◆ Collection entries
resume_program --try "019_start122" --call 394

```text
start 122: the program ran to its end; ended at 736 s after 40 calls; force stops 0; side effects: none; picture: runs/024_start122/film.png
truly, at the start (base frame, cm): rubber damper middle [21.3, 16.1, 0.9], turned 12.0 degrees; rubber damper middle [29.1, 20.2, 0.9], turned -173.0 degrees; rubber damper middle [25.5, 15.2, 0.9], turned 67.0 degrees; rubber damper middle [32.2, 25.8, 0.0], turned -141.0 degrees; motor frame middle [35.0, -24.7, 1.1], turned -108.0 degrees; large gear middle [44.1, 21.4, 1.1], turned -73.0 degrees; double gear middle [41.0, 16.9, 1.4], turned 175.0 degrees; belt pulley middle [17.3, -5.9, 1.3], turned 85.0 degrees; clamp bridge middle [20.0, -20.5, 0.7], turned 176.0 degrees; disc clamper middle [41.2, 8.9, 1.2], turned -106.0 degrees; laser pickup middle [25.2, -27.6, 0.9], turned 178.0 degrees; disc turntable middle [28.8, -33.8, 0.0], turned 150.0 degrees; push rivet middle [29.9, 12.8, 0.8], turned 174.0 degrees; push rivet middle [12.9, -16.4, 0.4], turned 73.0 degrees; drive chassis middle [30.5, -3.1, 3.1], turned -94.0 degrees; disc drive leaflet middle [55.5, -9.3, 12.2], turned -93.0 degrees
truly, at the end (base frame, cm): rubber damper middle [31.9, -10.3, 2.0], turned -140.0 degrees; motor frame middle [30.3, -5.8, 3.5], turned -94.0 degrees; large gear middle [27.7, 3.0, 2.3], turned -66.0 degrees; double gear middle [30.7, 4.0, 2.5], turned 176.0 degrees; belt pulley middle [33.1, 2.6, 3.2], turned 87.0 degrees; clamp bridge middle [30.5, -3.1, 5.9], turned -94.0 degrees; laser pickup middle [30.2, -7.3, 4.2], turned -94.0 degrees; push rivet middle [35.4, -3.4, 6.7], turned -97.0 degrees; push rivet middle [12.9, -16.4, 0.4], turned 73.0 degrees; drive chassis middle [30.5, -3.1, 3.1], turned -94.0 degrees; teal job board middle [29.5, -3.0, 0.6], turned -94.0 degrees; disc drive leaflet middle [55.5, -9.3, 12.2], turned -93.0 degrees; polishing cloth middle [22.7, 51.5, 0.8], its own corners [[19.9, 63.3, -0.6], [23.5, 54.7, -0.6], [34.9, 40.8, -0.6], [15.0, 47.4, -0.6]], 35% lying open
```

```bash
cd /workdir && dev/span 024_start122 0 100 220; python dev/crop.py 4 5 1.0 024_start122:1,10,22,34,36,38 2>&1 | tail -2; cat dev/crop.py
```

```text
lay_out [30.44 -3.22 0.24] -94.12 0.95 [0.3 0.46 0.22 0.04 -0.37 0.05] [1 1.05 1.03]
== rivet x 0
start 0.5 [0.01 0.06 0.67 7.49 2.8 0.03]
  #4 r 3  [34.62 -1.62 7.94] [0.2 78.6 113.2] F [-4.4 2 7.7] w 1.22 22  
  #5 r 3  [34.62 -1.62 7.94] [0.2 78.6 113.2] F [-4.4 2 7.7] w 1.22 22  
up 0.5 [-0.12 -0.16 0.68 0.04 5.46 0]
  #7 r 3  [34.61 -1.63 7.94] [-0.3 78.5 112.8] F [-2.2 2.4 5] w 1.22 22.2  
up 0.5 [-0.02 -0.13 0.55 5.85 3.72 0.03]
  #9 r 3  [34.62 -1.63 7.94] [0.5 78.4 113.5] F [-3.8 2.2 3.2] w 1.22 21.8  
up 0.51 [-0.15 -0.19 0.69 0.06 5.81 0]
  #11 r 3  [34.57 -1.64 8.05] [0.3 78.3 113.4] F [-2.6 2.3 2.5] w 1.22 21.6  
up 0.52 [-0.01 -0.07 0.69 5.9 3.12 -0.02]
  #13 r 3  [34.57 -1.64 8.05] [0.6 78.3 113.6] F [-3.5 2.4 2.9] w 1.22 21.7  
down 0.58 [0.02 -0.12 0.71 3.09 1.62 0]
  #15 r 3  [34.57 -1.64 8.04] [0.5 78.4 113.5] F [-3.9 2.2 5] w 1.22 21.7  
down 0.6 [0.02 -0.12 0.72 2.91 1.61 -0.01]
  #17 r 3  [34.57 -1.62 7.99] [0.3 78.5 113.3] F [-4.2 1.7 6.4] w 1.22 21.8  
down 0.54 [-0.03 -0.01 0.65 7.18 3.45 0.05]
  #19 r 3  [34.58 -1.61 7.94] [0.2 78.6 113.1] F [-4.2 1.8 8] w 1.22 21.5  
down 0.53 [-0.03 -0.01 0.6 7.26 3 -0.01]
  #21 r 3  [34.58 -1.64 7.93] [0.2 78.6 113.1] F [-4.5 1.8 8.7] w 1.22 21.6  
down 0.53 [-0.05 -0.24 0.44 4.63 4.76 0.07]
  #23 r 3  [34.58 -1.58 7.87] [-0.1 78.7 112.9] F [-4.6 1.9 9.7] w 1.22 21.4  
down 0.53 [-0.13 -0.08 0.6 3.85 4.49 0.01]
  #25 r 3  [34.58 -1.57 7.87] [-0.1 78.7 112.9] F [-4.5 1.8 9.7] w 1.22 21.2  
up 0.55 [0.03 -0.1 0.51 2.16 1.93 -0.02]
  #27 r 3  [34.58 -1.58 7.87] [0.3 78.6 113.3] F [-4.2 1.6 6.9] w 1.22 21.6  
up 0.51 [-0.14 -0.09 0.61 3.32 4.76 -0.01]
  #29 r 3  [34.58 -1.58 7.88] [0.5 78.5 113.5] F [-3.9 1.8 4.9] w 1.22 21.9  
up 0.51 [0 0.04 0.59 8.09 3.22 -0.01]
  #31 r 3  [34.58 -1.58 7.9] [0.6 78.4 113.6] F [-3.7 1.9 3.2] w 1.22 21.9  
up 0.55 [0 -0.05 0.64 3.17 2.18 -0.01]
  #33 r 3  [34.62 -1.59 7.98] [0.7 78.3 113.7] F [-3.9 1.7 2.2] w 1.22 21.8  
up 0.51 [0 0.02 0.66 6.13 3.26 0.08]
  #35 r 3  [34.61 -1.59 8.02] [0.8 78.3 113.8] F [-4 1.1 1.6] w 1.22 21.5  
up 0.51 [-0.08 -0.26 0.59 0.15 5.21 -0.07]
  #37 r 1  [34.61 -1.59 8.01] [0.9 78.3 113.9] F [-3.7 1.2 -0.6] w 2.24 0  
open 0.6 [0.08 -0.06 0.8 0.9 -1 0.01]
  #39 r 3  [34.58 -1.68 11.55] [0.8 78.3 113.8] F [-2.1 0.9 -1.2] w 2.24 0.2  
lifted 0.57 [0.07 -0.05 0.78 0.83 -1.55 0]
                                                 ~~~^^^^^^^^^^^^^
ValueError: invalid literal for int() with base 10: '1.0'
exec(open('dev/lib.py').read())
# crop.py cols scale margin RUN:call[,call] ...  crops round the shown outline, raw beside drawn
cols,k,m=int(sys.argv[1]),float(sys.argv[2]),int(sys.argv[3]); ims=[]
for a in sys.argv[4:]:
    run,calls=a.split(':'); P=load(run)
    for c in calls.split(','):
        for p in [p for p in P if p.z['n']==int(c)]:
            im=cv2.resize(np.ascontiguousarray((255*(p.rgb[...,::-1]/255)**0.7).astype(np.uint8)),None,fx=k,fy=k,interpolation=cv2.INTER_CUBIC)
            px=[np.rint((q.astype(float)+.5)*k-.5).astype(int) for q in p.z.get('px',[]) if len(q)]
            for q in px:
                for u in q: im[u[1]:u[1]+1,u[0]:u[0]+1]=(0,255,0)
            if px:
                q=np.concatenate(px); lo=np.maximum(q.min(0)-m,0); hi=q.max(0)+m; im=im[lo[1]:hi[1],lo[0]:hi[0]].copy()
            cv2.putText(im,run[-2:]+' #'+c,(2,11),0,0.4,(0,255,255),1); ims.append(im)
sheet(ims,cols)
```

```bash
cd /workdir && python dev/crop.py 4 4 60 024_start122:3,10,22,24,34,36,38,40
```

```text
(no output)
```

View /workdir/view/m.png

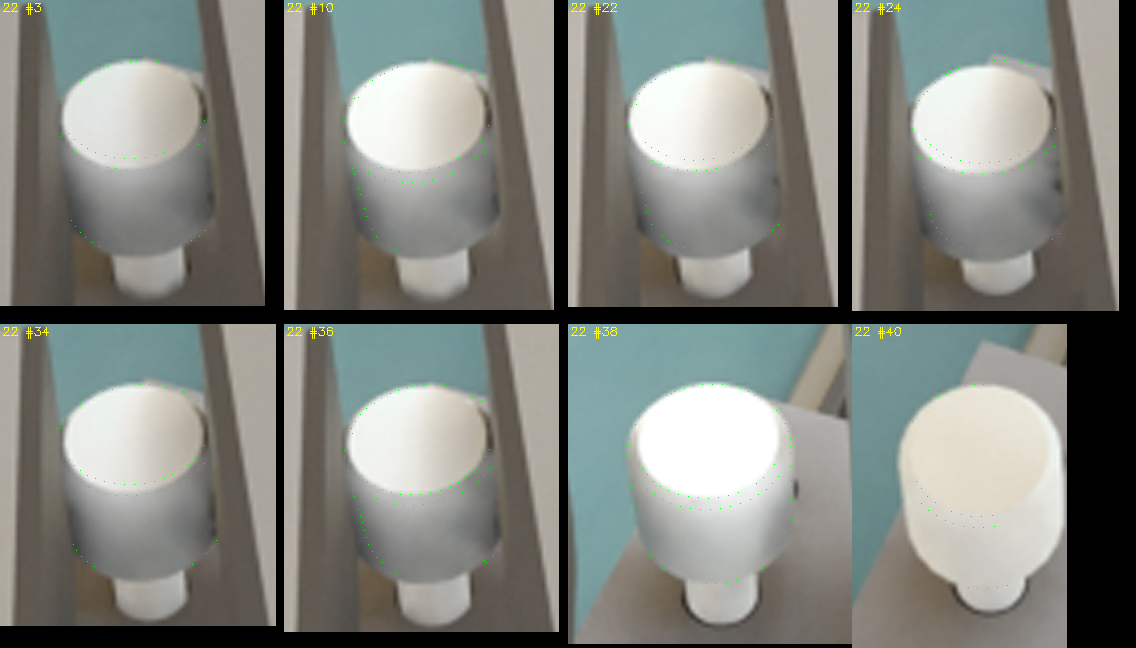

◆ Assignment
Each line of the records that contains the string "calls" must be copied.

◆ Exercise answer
start 122: the program ran to its end; ended at 736 s after 40 calls; force stops 0; side effects: none; picture: runs/024_start122/film.png
    run,calls=a.split(':'); P=load(run)
    for c in calls.split(','):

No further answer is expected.